ZeroF has advanced the development of PFAS free material solutions through two main chemistries: cellulose based fatty acid esters for packaging applications and silane based organic–inorganic hybrids for textile use. Across the project, workflows in both packaging and textile development followed a shared, structured approach, moving from chemical synthesis and design to formulation, coating application, performance testing, and prototype validation.
Significant progress was achieved in synthesizing biobased and organic–inorganic complexes, as well as developing various biobased waxes. A key outcome is a biobased coating system based on polysaccharide fatty acid esters, optimized through variations in polysaccharides, fatty acid chains, and substitution degrees. For textile applications, water based hybrid coatings have been formulated to increase hydrophobic and oleophobic performance while meeting end use requirements. Laboratory scale results already showed contact angles comparable to PFAS based systems, and larger scale application tests validated it. Oil repellence was evaluated by using typical oils used in daily life to ensure that the developed technology has a viable performance in the selected application.
On the packaging side, several batches of the optimized coating system were produced and shared between partners enabling different tests. New powder coating and dry coating processes were established, yielding promising results for water vapor barrier properties and Cobb performance, as well as enhanced oil barrier and KIT values. Parallel studies on biowaxes in wet processes clarified their role in both coatings and wet end additions.

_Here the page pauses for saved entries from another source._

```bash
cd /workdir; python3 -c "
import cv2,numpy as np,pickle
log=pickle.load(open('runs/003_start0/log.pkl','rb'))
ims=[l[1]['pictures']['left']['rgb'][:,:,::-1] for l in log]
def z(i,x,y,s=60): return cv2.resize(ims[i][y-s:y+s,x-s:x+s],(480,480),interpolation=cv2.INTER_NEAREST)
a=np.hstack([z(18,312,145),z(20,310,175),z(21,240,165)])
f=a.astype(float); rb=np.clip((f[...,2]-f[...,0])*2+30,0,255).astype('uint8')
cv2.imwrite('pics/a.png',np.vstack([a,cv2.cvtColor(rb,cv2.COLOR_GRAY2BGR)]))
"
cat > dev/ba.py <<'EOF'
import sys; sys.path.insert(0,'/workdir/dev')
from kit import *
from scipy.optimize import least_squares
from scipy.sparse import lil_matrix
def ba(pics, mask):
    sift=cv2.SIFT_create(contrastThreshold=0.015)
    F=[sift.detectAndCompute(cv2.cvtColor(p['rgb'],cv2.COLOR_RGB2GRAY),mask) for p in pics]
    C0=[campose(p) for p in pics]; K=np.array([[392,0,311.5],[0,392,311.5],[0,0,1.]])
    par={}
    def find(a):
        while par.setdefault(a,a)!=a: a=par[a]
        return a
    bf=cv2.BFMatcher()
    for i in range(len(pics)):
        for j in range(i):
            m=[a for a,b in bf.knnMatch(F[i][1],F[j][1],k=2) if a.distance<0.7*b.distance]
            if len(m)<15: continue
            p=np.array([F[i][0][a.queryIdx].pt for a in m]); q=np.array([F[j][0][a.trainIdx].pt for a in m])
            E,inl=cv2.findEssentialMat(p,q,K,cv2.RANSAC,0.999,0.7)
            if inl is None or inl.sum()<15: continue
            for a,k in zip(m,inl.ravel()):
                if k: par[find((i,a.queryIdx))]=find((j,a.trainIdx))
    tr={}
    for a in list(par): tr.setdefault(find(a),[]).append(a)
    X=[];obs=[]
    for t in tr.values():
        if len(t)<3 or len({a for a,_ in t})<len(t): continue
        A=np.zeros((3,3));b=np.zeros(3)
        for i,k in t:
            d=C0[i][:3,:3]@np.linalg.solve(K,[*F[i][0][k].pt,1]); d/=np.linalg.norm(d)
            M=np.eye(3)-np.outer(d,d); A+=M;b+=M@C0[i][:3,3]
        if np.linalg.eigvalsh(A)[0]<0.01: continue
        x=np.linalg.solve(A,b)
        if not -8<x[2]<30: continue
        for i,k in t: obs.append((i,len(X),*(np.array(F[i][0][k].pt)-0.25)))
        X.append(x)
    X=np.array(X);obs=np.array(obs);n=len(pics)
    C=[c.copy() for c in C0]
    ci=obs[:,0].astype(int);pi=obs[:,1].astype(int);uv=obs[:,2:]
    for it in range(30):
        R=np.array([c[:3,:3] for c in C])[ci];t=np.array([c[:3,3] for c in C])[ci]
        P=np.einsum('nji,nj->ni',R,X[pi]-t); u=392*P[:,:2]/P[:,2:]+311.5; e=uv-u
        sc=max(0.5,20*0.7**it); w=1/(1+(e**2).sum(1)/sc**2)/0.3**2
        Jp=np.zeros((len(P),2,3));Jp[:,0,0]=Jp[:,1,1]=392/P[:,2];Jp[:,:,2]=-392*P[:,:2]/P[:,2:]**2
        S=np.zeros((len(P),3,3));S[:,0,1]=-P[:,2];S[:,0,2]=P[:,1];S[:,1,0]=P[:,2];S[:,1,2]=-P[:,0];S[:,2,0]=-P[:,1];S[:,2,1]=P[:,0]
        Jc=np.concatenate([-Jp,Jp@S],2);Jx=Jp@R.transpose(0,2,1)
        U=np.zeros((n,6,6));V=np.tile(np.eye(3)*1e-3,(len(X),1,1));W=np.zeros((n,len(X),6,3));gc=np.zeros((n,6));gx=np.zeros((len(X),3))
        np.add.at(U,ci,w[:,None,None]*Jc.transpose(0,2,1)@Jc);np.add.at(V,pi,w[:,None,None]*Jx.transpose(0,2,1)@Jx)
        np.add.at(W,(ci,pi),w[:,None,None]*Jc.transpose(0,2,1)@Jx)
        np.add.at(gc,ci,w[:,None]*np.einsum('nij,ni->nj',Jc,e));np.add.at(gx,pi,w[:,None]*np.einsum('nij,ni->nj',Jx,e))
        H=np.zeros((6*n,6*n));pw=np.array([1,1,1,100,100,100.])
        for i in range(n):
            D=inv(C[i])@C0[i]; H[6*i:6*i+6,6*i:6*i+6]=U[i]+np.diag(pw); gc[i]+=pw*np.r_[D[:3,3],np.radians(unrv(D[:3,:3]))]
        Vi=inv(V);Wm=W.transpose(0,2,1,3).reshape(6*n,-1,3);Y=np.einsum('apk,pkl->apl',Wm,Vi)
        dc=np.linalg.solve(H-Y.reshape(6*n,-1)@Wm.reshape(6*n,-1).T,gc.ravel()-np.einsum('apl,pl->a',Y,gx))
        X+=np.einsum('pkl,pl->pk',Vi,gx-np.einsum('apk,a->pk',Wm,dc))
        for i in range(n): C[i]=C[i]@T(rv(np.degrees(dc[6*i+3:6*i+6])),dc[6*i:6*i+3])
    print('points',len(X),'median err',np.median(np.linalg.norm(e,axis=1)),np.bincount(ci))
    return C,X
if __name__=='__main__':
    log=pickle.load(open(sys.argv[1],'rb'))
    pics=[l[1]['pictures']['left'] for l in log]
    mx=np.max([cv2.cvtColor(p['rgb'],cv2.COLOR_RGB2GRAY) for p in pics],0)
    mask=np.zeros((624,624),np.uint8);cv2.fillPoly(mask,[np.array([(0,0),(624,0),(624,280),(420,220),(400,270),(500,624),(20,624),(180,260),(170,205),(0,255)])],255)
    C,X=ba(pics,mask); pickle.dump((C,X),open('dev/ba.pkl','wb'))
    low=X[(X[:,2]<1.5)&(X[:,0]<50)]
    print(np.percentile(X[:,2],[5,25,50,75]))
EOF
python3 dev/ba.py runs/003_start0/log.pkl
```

Throughout the project, collaboration among partners has been essential, ensuring efficient sharing of materials, coating batches, and data. The consortium also initiated full implementation cycle of the Safe and Sustainable by Design (SSbD) framework. This included environmental impact assessment via LCA, Life Cycle Costing, and Environmental Footprint methods, alongside toxicological evaluation grounded in regulatory mapping and Green Toxicology principles.
Computational modelling supported predictions of toxicological behaviour and performance, reducing the need for in vitro testing and supporting future certification and regulatory preparedness. All safety, sustainability, and performance data are integrated into the eNanoMapper FAIR database to ensure long term accessibility and reusability. In addition, the project developed SSbD models aligned with the European Commission’s recommended framework, ensuring adaptability to sectors beyond packaging and textiles.
Pilot scale activities included trials with 3D packaging, 3D textiles, and roll to roll upholstery fabrics. Continuous SSbD assessment, stakeholder engagement, certification planning, and dissemination activities have contributed to the project’s broader policy relevance, supporting the Green Deal, Chemicals Strategy for Sustainability, Zero Pollution, and the Circular Economy objectives.